Pride goes before the fall (and some of you sure are prideful)

Oh, Coldfire, lighten up. This spate of posts from you was nearly as bad as the spamming. The LBMBer’s who’ve stuck around have been decent enough; I’m willing to overlook the day’s worth of BibleQuoteSpam we got from a few angry members.


Condemnant qui non intelligent

Libertarian – the context you assign for the actions of God is no likelier than any other. You posit that God is just and merciful and that his actions must be interpreted in that light. I posit that the stories of the Bible should be judged upon their face and that the God they reveal is neither merciful nor just.

You claim that the slaughters commended by God should not be judged by a human context because God still has to deal with the souls. Now, since we are talking about sould before Christ and since they were very definitely not of Gods “chosen people”, what possible reason would we have for asuming that those souls were treated more kindly in the afterlife.

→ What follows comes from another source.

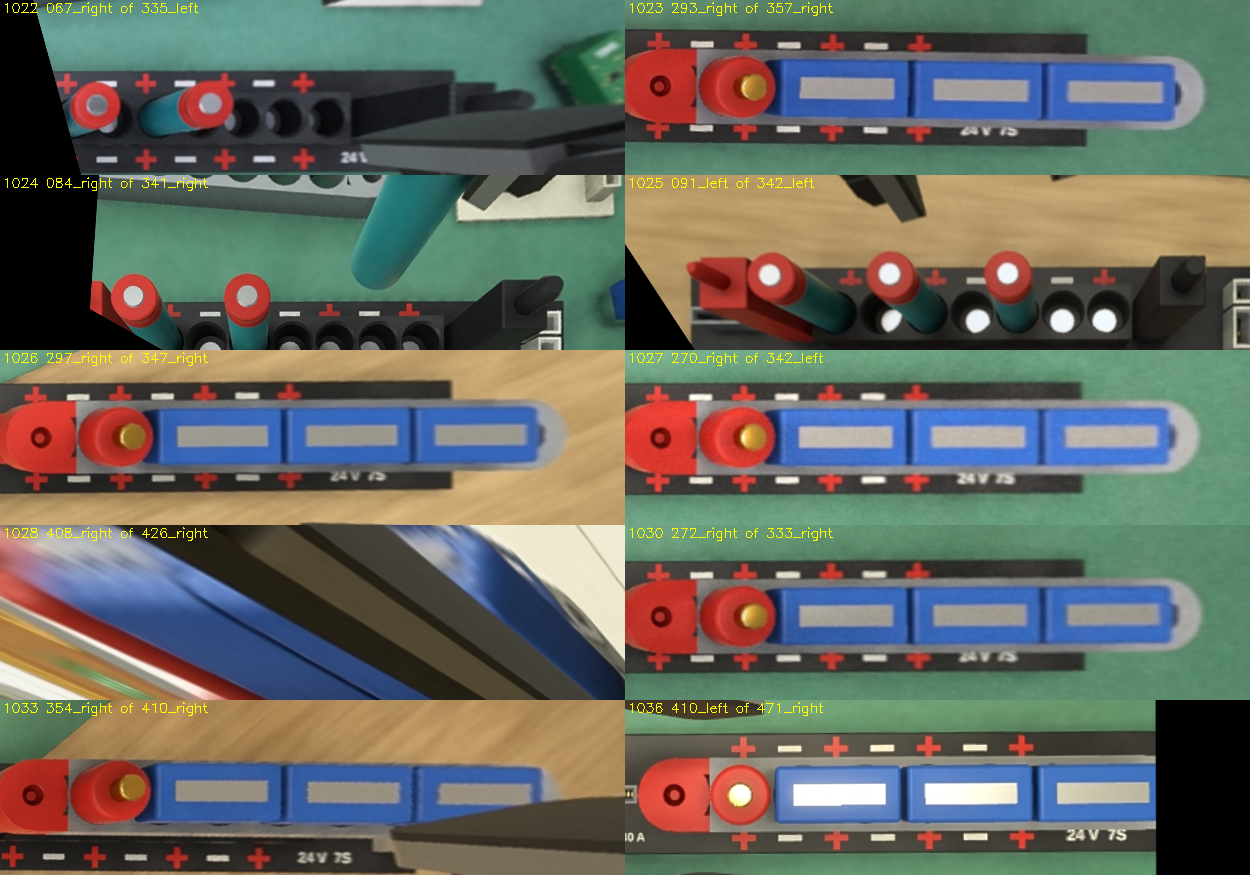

I find it interesting, also, that you choose appeal to pity and hasty generalization as the fallacies in these presentations. The appeal to pity is, what, “murder is wrong”? Now, where would anyone have gotten that idea. The hasty generalization is, I assume, that an entity who acts in an evil and cruel manner cannot be judged perfectly Good and perfectly merciful? It seems to me that the generalization runs the other direction and that people have been providing (abundant) counterexamples.

The argument that the context of humanity is irrelevant when judging God is quite familiar (yes, I remember the story of Job). I believe the fallacy is generally titled “Argument from Authority”.

Nice point about arents and children. Of course, sometimes parents are cruel, and sometimes their deeds are evil. When that is the case, the child is justified in his belief.


The best lack all conviction
The worst are full of passionate intensity.